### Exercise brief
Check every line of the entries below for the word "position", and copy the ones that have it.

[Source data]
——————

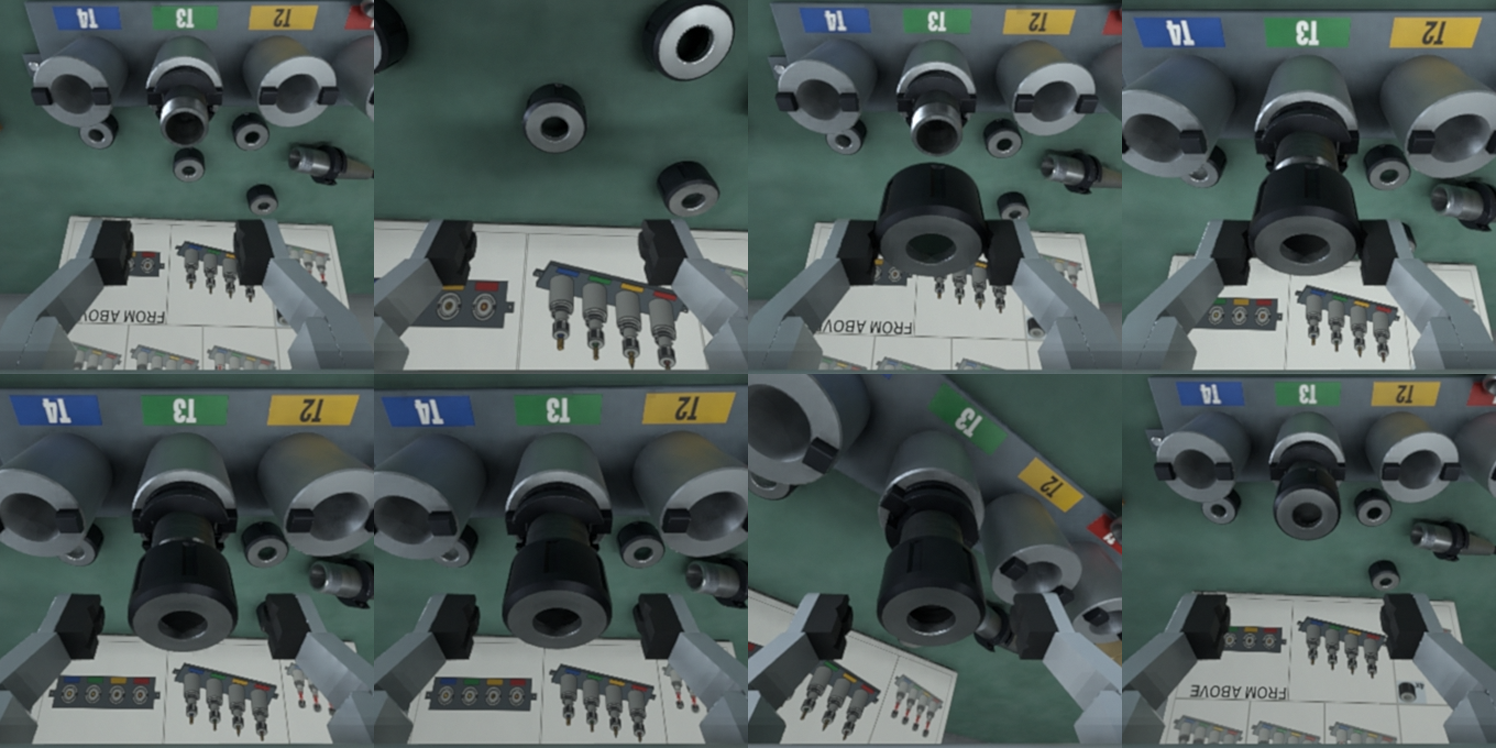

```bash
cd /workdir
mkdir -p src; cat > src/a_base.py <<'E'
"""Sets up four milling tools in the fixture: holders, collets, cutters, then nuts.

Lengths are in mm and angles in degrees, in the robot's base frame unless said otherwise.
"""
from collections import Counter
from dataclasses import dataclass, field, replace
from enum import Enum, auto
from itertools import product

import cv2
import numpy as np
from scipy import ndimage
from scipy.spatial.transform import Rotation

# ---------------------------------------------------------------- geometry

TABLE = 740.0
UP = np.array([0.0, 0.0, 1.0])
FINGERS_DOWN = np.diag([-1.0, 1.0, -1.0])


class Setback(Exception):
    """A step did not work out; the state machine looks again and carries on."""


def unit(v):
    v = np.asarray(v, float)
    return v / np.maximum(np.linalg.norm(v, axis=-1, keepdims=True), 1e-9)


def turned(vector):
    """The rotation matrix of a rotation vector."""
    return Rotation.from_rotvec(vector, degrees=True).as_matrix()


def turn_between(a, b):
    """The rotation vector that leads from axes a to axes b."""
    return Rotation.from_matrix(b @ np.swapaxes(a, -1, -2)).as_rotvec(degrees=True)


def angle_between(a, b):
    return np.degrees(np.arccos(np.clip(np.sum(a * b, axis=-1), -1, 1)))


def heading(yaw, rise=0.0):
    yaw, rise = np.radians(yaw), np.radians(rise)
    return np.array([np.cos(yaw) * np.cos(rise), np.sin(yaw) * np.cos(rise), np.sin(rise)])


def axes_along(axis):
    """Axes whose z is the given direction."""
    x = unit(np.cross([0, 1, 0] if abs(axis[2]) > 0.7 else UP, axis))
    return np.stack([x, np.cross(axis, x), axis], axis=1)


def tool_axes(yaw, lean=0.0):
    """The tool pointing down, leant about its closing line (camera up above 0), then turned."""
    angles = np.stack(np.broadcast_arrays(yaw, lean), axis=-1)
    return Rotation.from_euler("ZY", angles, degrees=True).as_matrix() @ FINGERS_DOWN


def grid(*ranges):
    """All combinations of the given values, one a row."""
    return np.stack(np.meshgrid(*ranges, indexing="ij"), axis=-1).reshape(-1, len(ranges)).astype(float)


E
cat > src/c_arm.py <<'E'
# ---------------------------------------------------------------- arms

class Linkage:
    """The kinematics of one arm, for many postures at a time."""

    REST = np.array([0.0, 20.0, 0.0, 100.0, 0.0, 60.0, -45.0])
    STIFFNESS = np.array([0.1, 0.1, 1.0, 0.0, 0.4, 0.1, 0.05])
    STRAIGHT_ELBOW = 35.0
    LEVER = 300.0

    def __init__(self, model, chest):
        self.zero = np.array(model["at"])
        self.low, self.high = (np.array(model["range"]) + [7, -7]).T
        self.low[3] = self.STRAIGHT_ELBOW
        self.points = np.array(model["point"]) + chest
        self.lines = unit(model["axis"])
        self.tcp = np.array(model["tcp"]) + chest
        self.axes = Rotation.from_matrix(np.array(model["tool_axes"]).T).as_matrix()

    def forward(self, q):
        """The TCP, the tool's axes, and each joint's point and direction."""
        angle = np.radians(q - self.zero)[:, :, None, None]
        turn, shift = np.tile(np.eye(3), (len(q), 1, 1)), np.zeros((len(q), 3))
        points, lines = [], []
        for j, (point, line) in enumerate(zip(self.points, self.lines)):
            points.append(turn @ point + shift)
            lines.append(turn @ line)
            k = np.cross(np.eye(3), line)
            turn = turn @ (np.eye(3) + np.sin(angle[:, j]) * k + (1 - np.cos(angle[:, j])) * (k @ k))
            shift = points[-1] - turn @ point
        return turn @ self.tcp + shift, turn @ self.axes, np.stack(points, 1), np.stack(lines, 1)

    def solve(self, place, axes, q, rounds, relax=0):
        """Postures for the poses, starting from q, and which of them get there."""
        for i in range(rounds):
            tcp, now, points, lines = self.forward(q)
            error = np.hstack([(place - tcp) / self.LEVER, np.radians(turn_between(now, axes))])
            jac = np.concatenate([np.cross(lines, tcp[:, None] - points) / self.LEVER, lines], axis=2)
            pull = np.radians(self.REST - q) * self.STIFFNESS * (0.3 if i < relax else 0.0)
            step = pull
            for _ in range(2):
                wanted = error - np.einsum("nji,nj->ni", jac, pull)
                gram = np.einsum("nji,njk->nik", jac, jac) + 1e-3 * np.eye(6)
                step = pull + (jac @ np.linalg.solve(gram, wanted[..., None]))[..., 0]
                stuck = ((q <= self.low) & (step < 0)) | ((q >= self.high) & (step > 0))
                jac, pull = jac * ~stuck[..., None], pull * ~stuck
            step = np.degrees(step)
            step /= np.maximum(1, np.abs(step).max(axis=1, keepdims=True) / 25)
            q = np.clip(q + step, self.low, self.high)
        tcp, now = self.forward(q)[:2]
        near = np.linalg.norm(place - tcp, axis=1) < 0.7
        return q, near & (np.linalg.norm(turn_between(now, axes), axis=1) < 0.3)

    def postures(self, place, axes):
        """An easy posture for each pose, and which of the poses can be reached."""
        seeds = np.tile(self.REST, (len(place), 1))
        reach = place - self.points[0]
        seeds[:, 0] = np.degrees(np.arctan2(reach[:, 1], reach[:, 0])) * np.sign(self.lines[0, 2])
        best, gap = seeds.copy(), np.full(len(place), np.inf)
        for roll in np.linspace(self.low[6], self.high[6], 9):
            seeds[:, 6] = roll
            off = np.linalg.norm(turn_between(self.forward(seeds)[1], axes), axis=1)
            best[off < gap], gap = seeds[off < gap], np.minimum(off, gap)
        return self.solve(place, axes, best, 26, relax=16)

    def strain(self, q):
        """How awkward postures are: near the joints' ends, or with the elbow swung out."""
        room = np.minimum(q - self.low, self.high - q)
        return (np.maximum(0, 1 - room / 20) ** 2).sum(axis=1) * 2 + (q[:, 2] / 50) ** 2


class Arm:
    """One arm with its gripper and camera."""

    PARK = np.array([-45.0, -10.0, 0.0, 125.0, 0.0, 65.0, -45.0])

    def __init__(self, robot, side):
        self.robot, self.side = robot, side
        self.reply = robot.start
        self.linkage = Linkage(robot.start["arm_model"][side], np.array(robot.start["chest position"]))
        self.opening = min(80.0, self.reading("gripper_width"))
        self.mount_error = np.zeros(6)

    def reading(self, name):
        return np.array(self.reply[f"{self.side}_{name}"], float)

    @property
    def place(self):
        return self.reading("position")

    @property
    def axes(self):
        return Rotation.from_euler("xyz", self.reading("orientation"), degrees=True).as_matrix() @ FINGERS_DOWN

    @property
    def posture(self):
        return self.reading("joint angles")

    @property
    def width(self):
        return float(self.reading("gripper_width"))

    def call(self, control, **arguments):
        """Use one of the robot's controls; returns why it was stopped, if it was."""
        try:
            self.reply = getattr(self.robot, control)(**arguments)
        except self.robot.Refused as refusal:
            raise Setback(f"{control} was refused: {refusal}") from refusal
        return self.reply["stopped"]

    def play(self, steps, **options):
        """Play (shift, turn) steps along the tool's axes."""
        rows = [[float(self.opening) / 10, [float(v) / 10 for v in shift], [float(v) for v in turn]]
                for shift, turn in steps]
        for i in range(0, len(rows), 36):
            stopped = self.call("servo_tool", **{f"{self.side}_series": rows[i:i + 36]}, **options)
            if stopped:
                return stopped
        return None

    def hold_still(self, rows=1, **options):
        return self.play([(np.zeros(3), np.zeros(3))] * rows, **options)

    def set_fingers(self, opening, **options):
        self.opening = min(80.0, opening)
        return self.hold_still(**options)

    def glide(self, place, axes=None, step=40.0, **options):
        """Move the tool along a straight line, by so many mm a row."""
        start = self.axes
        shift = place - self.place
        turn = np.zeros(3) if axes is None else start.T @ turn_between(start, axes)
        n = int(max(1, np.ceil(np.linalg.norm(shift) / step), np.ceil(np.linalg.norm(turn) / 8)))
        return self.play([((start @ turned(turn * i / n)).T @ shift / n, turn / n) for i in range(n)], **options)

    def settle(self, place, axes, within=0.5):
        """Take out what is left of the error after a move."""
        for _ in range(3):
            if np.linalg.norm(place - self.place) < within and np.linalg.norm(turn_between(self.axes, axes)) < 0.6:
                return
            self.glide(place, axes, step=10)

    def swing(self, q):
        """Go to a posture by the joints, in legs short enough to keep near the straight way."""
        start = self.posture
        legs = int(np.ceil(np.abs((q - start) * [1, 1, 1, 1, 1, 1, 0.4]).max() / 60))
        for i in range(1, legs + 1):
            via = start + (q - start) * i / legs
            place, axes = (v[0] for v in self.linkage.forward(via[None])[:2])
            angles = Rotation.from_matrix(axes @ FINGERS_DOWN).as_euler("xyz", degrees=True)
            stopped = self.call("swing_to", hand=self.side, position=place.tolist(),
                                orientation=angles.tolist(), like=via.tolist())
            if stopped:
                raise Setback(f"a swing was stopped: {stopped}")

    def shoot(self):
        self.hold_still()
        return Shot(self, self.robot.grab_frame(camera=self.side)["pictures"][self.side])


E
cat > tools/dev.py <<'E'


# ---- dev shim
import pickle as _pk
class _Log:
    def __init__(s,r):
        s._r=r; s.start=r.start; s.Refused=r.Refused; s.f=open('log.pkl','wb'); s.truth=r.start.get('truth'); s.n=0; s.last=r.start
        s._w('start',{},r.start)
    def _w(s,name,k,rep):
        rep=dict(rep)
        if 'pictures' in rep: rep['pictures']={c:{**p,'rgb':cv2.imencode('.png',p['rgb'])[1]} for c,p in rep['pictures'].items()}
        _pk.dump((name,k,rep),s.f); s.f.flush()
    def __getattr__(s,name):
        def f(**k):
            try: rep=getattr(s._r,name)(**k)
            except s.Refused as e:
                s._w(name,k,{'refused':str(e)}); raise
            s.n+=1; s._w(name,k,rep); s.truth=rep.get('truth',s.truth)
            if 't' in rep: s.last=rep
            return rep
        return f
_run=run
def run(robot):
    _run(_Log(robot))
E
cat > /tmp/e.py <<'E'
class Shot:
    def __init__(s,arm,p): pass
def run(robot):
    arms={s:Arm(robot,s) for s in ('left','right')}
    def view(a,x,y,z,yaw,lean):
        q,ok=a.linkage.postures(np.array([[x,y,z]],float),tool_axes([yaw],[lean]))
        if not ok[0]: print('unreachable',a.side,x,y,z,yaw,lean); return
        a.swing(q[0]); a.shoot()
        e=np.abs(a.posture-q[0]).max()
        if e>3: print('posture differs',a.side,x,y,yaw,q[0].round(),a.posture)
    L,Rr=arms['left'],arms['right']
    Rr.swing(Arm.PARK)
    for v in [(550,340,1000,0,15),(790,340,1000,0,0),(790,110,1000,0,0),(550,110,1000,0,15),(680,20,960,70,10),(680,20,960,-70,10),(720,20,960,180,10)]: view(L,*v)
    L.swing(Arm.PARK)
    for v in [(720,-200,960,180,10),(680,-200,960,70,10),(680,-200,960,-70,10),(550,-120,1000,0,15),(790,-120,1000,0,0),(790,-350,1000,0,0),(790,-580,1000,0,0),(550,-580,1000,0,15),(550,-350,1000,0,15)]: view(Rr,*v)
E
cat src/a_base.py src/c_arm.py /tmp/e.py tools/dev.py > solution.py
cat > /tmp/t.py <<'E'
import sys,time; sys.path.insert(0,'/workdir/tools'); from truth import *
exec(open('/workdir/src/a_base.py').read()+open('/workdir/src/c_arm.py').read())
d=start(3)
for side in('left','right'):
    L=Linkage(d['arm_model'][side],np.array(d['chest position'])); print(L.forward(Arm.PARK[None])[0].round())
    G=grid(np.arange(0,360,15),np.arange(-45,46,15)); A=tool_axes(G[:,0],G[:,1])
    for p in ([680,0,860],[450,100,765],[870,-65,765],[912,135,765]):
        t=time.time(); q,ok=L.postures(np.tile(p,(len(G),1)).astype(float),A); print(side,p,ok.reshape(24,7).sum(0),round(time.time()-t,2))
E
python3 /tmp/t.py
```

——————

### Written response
        self.linkage = Linkage(robot.start["arm_model"][side], np.array(robot.start["chest position"]))
        return self.reading("position")
            stopped = self.call("swing_to", hand=self.side, position=place.tolist(),
    L=Linkage(d['arm_model'][side],np.array(d['chest position'])); print(L.forward(Arm.PARK[None])[0].round())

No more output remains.